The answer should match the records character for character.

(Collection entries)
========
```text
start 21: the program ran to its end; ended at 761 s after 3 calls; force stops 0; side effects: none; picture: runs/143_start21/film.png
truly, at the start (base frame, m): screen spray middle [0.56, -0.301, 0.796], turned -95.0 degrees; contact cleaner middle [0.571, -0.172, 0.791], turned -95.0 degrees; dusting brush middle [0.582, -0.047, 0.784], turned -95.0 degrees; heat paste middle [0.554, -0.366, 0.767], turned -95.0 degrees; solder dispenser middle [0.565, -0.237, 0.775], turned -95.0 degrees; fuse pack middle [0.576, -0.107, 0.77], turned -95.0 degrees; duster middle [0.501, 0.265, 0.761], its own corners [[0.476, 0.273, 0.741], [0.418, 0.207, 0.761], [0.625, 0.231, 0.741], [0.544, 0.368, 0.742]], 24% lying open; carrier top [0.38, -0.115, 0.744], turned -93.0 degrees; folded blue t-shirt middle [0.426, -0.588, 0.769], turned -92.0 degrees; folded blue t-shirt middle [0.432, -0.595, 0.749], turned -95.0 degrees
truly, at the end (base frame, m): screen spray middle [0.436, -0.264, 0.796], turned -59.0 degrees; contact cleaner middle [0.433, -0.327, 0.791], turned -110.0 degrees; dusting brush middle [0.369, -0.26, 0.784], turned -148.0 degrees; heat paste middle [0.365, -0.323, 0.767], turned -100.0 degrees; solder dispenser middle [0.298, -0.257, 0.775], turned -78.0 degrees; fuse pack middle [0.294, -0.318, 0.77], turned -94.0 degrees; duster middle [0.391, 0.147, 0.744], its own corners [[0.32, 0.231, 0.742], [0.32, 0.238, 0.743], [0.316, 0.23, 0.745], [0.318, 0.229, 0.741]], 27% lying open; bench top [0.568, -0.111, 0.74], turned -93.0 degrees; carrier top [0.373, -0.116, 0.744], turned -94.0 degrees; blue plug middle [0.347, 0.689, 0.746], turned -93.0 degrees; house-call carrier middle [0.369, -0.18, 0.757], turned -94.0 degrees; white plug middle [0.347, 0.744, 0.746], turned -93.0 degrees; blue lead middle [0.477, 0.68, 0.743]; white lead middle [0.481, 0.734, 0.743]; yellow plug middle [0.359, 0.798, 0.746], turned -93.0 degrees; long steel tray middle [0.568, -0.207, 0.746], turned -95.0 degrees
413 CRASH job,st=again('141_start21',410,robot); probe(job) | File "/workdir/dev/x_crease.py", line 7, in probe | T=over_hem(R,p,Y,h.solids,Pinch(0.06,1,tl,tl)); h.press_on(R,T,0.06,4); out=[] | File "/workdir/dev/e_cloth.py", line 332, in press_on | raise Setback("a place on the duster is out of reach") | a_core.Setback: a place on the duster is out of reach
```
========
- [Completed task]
```text
start 21: the program ran to its end; ended at 761 s after 3 calls; force stops 0; side effects: none; picture: runs/143_start21/film.png
truly, at the start (base frame, m): screen spray middle [0.56, -0.301, 0.796], turned -95.0 degrees; contact cleaner middle [0.571, -0.172, 0.791], turned -95.0 degrees; dusting brush middle [0.582, -0.047, 0.784], turned -95.0 degrees; heat paste middle [0.554, -0.366, 0.767], turned -95.0 degrees; solder dispenser middle [0.565, -0.237, 0.775], turned -95.0 degrees; fuse pack middle [0.576, -0.107, 0.77], turned -95.0 degrees; duster middle [0.501, 0.265, 0.761], its own corners [[0.476, 0.273, 0.741], [0.418, 0.207, 0.761], [0.625, 0.231, 0.741], [0.544, 0.368, 0.742]], 24% lying open; carrier top [0.38, -0.115, 0.744], turned -93.0 degrees; folded blue t-shirt middle [0.426, -0.588, 0.769], turned -92.0 degrees; folded blue t-shirt middle [0.432, -0.595, 0.749], turned -95.0 degrees
truly, at the end (base frame, m): screen spray middle [0.436, -0.264, 0.796], turned -59.0 degrees; contact cleaner middle [0.433, -0.327, 0.791], turned -110.0 degrees; dusting brush middle [0.369, -0.26, 0.784], turned -148.0 degrees; heat paste middle [0.365, -0.323, 0.767], turned -100.0 degrees; solder dispenser middle [0.298, -0.257, 0.775], turned -78.0 degrees; fuse pack middle [0.294, -0.318, 0.77], turned -94.0 degrees; duster middle [0.391, 0.147, 0.744], its own corners [[0.32, 0.231, 0.742], [0.32, 0.238, 0.743], [0.316, 0.23, 0.745], [0.318, 0.229, 0.741]], 27% lying open; bench top [0.568, -0.111, 0.74], turned -93.0 degrees; carrier top [0.373, -0.116, 0.744], turned -94.0 degrees; blue plug middle [0.347, 0.689, 0.746], turned -93.0 degrees; house-call carrier middle [0.369, -0.18, 0.757], turned -94.0 degrees; white plug middle [0.347, 0.744, 0.746], turned -93.0 degrees; blue lead middle [0.477, 0.68, 0.743]; white lead middle [0.481, 0.734, 0.743]; yellow plug middle [0.359, 0.798, 0.746], turned -93.0 degrees; long steel tray middle [0.568, -0.207, 0.746], turned -95.0 degrees
413 CRASH job,st=again('141_start21',410,robot); probe(job) | File "/workdir/dev/x_crease.py", line 7, in probe | T=over_hem(R,p,Y,h.solids,Pinch(0.06,1,tl,tl)); h.press_on(R,T,0.06,4); out=[] | File "/workdir/dev/e_cloth.py", line 332, in press_on | raise Setback("a place on the duster is out of reach") | a_core.Setback: a place on the duster is out of reach
```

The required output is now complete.